O caso começou após denúncia anônima ao Disque 100. A mulher de 62 anos cuidava das crianças e da casa e passou 55 anos sem receber salário. A vítima não sabe ler, não tem conta bancária ou qualquer contato com a família. Enquanto aguarda contato com a família, a vítima deve continuar na casa dos empregadores.

Histórico de exploração iniciado na infância

A mãe morreu, mas, antes disso, teria “dado” a menina de 7 anos a uma das filhas da matriarca da família, segundo a empregadora atual. A criança cresceu na primeira residência até o ano de 1982. Em 1982, quando a vítima completou 18 anos, a filha da matriarca casou e teve filhos. Com isso, a empregada foi morar com ela para cuidar da casa e da nova geração da família.

Em 2014, a neta da matriarca casou e teve o primeiro filho. Neste momento, a empregada foi levada para a casa dela para cuidar dos bisnetos da matriarca da família. No momento do resgate, a trabalhadora estava na casa da neta da primeira empregadora, sendo responsável pelos cuidados cotidianos de duas crianças, de 11 anos e sete anos, além da preparação das refeições e da execução de todas as atividades domésticas essenciais ao funcionamento da residência.

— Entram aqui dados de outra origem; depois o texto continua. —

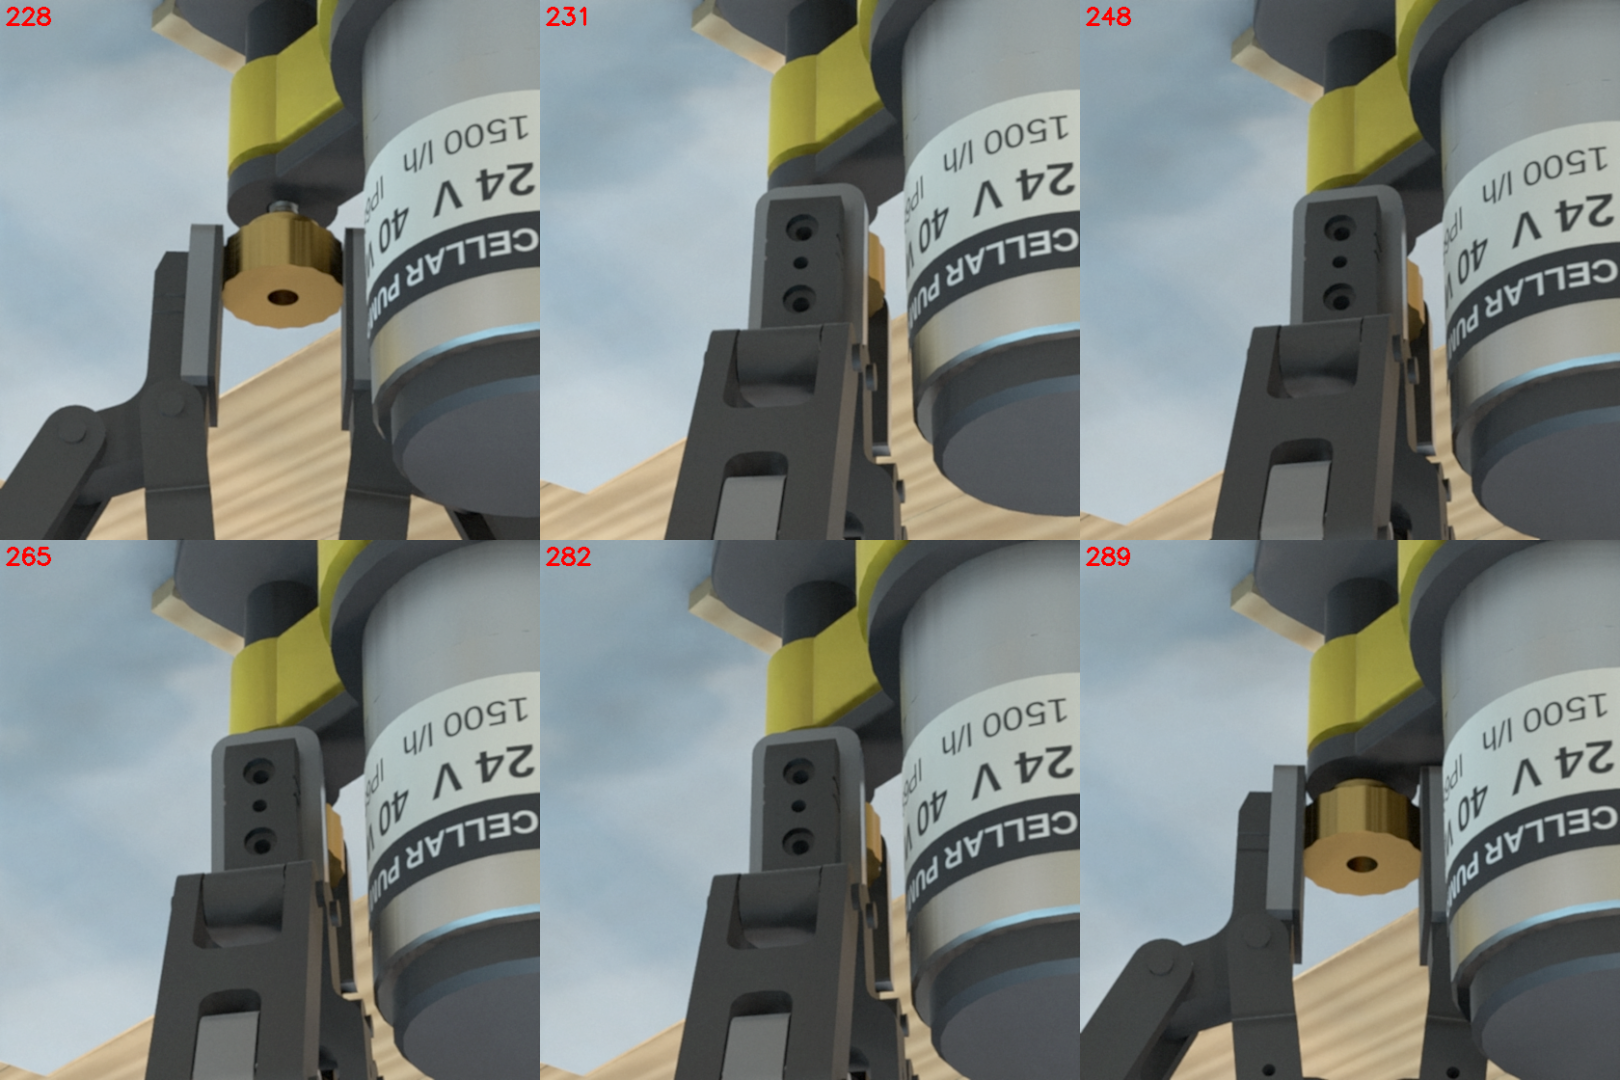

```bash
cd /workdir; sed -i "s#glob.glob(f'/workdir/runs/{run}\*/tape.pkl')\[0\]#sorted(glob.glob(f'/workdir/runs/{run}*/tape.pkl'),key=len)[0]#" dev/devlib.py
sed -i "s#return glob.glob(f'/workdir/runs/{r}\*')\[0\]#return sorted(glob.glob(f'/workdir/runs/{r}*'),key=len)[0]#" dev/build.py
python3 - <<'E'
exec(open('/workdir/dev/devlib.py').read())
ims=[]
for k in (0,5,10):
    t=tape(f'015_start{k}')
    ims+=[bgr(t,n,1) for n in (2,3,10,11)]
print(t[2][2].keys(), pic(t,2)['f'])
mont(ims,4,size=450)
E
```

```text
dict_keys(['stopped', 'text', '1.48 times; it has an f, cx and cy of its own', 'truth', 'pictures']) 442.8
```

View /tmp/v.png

Condições de saúde e reconhecimento do vínculo

Mesmo sendo hipertensa e apresentando episódios recorrentes de mal-estar em situações de estresse, ela continuava desempenhando normalmente todas as atividades. Segundo a Auditoria-Fiscal do Trabalho, no curso da fiscalização, o empregador reconheceu a prestação de serviços sem formalização do vínculo empregatício e admitiu que a remuneração não vinha sendo realizada de forma regular.

O órgão estima que os créditos trabalhistas ultrapassam R$ 1,5 milhão. O vínculo de emprego considerado foi o período iniciado a partir de 21 de julho de 2014. Entre as obrigações dos empregadores, estão: a regularização dos recolhimentos previdenciários relativos ao período reconhecido. Além disso, está o pagamento de R$ 50 mil a título de verbas rescisórias, em dez parcelas mensais de R$ 5 mil.

Exoneração de cargo público e identificação dos empregadores

Os empregadores da mulher foram identificados como: Paulo Martins Brasil, Aurora Dalva Bastos de Alencar Brasil, Zaamarah Alencar Brasil Andrade, Tiago Silva Andrade e Nayarah Alencar Brasil Magalhães. A prefeitura informou que a empregadora que ocupa cargo público será exonerada. A fonte não detalhou qual dos empregadores ocupa o cargo público nem o prazo para a exoneração.